The EU recently decided to resume vaccination with AstraZeneca’s vaccine, but new reports of blood clots are already coming in.
Germany’s vaccine coordinator announced on Tuesday that it has registered 31 cases of blood clots in the brain, nine of which resulted in death. Most (seven) of dead were women, and all casualties were aged between 20-63.
Germany has now once again decided to suspend vaccination with AstraZeneca’s vaccine for anyone under the age of 60 as the blood clots mainly affected this age group. However, the elderly continue to receive the vaccine, Reuters reported.
In total, AstraZeneca has issued 2,7 million doses of vaccine in Germany.
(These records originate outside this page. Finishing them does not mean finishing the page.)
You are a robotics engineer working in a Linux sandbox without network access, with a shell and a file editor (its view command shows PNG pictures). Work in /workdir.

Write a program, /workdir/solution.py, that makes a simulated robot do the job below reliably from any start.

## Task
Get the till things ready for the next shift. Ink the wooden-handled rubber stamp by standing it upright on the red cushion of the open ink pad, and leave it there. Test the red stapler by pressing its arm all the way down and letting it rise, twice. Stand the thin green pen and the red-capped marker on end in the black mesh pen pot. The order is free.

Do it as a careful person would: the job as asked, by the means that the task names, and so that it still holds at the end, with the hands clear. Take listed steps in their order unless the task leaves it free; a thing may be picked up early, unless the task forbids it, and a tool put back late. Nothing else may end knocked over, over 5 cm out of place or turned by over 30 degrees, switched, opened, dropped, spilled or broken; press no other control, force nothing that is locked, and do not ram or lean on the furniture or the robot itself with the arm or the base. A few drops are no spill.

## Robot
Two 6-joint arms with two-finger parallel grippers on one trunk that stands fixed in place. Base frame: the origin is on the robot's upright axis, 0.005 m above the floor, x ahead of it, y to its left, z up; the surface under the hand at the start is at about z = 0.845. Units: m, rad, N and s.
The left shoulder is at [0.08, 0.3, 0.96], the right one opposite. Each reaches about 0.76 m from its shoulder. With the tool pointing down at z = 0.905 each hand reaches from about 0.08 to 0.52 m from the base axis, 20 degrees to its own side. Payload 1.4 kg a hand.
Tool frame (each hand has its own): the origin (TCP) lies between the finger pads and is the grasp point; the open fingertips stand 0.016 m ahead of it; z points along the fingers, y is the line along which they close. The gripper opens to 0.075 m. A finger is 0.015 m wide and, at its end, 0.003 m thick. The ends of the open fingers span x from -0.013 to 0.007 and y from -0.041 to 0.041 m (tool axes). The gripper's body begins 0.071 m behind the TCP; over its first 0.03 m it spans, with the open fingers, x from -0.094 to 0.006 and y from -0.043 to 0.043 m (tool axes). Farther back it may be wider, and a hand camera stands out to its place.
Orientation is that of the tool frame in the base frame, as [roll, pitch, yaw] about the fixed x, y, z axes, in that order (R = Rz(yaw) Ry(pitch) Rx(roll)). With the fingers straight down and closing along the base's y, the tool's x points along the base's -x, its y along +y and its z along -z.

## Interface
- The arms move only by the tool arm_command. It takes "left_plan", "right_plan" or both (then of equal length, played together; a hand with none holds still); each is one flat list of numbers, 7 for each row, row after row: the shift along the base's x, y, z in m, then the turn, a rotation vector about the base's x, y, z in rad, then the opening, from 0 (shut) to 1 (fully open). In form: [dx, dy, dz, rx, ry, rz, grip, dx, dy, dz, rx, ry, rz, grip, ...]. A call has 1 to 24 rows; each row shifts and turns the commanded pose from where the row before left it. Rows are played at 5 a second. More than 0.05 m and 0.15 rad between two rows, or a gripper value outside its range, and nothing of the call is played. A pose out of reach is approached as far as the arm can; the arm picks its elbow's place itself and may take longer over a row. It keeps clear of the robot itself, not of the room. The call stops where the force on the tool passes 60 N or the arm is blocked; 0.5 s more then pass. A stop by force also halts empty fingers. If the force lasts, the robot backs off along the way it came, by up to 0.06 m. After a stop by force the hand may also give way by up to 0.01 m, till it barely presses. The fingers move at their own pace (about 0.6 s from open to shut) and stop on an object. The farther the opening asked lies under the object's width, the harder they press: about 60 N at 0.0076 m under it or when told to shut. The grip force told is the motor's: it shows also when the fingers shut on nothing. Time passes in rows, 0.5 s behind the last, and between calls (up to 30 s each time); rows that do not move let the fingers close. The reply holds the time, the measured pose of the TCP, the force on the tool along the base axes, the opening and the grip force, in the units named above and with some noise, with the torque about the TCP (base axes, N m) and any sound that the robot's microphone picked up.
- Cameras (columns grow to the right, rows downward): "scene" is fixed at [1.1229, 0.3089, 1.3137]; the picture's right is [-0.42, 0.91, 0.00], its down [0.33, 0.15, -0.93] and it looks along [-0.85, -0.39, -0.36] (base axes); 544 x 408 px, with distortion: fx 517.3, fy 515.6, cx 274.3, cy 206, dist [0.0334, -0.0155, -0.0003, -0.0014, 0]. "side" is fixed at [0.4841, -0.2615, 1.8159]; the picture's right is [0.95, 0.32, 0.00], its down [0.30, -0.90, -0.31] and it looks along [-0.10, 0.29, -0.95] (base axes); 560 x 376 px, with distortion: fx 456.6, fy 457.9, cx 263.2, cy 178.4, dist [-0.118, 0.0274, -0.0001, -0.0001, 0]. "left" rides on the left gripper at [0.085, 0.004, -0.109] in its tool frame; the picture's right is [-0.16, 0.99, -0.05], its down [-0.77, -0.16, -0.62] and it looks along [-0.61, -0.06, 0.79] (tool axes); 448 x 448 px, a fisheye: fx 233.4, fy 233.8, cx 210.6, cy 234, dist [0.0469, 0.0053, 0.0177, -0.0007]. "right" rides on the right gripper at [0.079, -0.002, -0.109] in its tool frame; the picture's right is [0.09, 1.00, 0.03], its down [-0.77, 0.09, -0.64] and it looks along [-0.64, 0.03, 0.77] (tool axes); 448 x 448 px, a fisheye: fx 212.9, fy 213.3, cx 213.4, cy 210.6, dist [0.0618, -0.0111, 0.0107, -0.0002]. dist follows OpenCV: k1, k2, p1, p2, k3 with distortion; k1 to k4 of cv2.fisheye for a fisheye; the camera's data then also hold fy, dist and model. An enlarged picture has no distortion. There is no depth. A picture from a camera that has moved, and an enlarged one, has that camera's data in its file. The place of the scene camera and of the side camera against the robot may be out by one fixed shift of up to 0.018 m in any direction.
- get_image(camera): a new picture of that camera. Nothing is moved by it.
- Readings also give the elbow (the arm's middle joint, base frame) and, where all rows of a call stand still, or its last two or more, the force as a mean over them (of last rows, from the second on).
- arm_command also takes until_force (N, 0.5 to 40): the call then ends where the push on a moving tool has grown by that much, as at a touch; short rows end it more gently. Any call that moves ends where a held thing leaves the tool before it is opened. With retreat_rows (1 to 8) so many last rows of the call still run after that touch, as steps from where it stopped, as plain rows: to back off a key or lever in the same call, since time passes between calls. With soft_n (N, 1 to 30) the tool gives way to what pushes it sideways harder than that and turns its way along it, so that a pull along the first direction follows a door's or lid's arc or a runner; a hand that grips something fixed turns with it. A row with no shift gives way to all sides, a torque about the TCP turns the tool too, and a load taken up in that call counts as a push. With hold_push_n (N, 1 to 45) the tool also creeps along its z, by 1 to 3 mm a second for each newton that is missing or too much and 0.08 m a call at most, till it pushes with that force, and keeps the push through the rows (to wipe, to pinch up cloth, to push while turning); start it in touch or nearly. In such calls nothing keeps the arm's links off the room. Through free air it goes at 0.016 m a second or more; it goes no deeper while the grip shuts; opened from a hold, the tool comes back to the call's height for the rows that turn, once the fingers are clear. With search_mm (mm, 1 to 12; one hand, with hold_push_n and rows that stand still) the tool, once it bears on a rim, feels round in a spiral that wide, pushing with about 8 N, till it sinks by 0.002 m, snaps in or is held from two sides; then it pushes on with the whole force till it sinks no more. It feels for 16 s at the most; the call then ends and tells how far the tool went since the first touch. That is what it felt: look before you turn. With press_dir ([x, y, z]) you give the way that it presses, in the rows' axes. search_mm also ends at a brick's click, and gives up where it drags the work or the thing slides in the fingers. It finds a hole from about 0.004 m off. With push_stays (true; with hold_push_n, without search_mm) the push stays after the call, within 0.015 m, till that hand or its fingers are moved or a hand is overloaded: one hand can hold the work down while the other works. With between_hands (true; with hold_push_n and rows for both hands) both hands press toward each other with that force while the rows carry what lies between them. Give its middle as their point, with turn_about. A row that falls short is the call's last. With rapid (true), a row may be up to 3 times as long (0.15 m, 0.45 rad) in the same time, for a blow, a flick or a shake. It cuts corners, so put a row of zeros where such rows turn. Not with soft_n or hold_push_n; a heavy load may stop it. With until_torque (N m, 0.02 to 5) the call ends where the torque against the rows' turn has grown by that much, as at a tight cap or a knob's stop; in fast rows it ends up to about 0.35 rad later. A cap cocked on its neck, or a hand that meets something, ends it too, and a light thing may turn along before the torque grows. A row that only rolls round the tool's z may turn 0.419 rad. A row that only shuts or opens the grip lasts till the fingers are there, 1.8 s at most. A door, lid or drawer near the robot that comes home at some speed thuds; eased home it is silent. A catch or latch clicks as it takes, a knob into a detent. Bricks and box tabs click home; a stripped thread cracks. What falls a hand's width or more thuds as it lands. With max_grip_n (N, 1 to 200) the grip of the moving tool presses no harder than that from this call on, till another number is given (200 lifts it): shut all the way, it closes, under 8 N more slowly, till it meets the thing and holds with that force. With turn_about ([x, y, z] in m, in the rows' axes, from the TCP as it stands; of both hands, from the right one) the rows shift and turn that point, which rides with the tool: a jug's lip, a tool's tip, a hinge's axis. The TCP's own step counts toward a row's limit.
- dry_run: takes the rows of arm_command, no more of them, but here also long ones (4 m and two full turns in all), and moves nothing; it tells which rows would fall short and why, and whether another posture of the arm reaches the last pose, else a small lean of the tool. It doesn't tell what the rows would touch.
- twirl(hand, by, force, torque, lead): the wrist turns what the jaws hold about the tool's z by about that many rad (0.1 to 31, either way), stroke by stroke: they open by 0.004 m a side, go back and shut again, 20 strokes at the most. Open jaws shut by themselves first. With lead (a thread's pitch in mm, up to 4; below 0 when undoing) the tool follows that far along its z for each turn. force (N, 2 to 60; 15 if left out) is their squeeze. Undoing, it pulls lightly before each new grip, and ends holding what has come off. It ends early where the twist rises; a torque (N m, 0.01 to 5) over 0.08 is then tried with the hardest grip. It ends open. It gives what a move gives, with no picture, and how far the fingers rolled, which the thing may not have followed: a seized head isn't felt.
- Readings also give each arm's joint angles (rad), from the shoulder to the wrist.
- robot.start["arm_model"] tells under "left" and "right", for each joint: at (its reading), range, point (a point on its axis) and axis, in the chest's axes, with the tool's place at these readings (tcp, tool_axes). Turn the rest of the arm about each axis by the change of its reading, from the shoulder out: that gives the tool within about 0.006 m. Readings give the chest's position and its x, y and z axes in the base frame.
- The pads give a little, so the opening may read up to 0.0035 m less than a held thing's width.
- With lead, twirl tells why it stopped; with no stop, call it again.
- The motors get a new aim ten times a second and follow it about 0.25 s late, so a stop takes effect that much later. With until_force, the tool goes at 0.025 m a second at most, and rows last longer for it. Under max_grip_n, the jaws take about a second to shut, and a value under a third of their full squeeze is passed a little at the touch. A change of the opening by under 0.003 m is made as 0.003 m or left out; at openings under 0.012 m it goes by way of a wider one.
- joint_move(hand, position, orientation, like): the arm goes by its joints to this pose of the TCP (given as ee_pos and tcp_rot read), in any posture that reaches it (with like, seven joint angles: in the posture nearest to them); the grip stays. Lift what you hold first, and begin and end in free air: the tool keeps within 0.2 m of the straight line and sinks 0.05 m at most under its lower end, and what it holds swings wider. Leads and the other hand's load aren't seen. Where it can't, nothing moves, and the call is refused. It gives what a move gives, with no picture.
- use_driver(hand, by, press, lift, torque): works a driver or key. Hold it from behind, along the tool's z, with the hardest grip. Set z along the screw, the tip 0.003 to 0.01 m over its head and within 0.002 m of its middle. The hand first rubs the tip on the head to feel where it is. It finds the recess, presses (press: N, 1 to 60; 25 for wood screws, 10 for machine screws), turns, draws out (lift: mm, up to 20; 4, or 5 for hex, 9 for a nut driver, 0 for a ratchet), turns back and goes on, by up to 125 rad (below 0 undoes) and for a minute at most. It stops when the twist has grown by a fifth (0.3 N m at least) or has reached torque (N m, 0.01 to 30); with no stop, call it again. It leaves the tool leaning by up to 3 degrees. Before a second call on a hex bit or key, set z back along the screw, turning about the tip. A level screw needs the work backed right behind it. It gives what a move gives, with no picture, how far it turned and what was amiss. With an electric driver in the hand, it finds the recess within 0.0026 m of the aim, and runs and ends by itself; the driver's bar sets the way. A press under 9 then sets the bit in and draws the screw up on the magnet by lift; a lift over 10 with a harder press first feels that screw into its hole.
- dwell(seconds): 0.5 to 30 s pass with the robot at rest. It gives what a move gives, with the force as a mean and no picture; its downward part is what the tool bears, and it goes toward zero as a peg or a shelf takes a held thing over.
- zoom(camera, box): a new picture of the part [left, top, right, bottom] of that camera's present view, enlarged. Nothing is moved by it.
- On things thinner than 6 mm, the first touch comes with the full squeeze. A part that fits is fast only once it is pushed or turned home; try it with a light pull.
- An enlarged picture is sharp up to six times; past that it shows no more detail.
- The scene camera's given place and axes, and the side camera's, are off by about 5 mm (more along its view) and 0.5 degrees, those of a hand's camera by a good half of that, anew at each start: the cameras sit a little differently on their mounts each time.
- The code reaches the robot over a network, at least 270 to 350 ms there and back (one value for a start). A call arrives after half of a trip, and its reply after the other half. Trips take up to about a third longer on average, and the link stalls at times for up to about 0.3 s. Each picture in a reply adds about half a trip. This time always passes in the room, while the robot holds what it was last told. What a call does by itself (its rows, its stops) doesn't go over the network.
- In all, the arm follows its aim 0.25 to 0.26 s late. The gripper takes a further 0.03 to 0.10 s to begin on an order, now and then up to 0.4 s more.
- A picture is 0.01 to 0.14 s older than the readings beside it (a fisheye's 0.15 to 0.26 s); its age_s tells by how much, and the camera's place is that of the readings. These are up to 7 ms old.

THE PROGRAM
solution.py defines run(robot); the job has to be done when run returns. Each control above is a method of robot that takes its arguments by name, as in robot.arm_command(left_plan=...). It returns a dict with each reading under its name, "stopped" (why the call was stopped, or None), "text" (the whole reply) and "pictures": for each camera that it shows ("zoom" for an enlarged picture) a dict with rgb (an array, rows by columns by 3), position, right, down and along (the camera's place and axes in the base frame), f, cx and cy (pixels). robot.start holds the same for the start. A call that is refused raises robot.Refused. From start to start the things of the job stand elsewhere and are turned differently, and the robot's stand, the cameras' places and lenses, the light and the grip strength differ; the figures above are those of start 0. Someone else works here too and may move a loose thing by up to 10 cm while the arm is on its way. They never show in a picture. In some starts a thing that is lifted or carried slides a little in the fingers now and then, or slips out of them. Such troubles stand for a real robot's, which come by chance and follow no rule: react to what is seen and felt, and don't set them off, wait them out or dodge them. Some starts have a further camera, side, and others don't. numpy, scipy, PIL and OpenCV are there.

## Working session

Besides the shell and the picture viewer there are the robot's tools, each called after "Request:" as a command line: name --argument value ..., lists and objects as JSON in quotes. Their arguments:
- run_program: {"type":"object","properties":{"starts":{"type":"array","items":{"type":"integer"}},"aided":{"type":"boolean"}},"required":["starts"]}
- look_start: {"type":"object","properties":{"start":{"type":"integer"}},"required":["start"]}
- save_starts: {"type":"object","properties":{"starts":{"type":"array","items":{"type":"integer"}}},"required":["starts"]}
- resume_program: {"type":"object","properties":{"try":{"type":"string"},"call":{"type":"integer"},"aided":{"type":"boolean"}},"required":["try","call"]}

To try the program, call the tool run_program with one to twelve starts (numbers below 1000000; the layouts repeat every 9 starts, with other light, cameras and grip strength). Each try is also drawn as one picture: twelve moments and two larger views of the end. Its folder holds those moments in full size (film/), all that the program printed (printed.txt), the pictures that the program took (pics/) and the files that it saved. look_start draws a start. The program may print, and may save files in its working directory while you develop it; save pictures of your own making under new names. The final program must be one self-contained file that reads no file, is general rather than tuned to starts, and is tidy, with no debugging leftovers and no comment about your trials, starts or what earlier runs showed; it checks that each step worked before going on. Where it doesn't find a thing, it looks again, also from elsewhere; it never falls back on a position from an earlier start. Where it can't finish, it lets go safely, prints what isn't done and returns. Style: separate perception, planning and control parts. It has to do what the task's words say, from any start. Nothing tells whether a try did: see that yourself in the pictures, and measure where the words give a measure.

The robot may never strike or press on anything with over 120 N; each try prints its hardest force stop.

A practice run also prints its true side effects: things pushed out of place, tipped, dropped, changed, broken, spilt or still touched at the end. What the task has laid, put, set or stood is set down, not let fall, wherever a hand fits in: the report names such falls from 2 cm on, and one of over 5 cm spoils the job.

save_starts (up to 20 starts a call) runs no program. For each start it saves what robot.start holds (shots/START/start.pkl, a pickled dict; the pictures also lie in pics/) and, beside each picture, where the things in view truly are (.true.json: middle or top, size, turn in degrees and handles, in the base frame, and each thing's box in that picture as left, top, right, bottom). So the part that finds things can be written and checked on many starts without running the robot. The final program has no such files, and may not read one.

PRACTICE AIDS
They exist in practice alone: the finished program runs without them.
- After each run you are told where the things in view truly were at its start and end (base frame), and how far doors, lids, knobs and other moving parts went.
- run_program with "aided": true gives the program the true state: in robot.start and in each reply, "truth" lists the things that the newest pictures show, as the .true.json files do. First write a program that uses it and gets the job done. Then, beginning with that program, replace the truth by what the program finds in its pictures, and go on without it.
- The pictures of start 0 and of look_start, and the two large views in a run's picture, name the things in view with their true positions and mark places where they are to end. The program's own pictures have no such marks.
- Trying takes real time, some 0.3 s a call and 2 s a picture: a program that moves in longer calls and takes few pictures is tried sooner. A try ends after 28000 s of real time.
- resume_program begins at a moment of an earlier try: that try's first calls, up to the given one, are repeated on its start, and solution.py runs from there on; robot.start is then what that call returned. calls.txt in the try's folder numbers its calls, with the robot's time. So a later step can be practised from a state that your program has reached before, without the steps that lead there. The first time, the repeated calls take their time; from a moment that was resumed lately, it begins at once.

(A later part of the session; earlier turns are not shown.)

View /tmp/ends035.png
A 58-year-old woman died in Dessau-Roßlau after an AstraZeneca vaccination. The press office of the city administration announced this on Wednesday. “There is a suspicion that there is a possible connection between the vaccination and the death of the citizen,” said city spokesman Carsten Sauer after the meeting of the pandemic staff. That must now be clarified.
The woman was vaccinated on Friday March 19. An initial report that the vaccination took place on March 29 was corrected by the city in the late afternoon.
At the instruction of the pandemic staff, AstraZeneca vaccination in Dessau-Roßlau was therefore suspended for the time being. “Instead, the BioNTechvaccine will be used,” said Sauer.
The already existing vaccination appointments, including on Easter Saturday, will remain, according to the city administration.
Similarly, the district of Euskirchen in the state of North Rhine-Westphalia, announced on Monday that vaccinations with the AstraZeneca vaccine for women under 55 years of age will be suspended with immediate effect. Men will be able to get the jab however. Two women in the district had previously developed sinus vein thrombosis after the vaccinations, and one 47-year-old patient died, RT reported.
The other patient is being cared for in a special clinic and is in stable condition, according to a statement from the district. Investigations into both deaths have been launched and informed the responsible state and federal authorities.
The decision to halt the AstraZeneca vaccine came from the head of the health department and the chief vaccinator. According to District Administrator Markus Ramers it was simply a precautionary measure however. “No vaccine is destroyed; all women who cannot be offered a vaccination today or tomorrow will be re-vaccinated in a timely manner.”
It is a precautionary measure until the responsible specialist departments have come to a final assessment. Thus the vaccinations for men as well as vaccinations with the vaccines of other pharmaceutical companies are also expected to continue.
But notably, none of the three other experimental Covid-19 vaccines now being distributed in the US and Europe have been demonstrated to protect against infection with or transmission of the virus believed to cause SARS-CoV-2, or even prevent symptoms of the disease from developing.
The benefit from any of the vaccines is being touted as the vaccinated showing lesser or fewer symptoms after becoming infected. While this is an important consideration, this benefit evidently has nothing to do with preventing the spread of the virus SARS-Cov-2.
On February 27, 2021, the US Food and Drug Administration (FDA) announced it had “issued an emergency use authorization (EUA) for the third vaccine” which is the Janssen (Johnson&Johnson) jab, identical to the EUAs previously issued for Pfizer-Biontech and Moderna.
In each of the EUAs, the FDA has avoided any claim that the vaccines provide protection against infection or transmission of the virus. Also, the Centers for Disease Control (CDC), the World Health Organization (WHO), and the National Institutes of Health (NIH) have each publicly stated that the vaccines do not prevent infection or transmission. On January 29, 2021, the WHO admitted: “We do not know whether the vaccines will prevent infection and protect against onward transmission.”
In the FDA’s own Briefing Document on clinical trial data for the Pfizer vaccine, it stated that “data are limited to assess the effect of the vaccine against asymptomatic infection” and “data are limited to assess the effect of the vaccine against transmission of SARS-CoV-2 [virus] from individuals who are infected despite vaccination”. Ditto for Moderna and the Janssen vaccine for which it cited the same “limited” data.
A vaccine requirement therefore, may require people who are already immune to still get vaccinated, which makes no sense. And plans for a future clinical trial to measure infection prevention, will not be completed until December 31, 2023.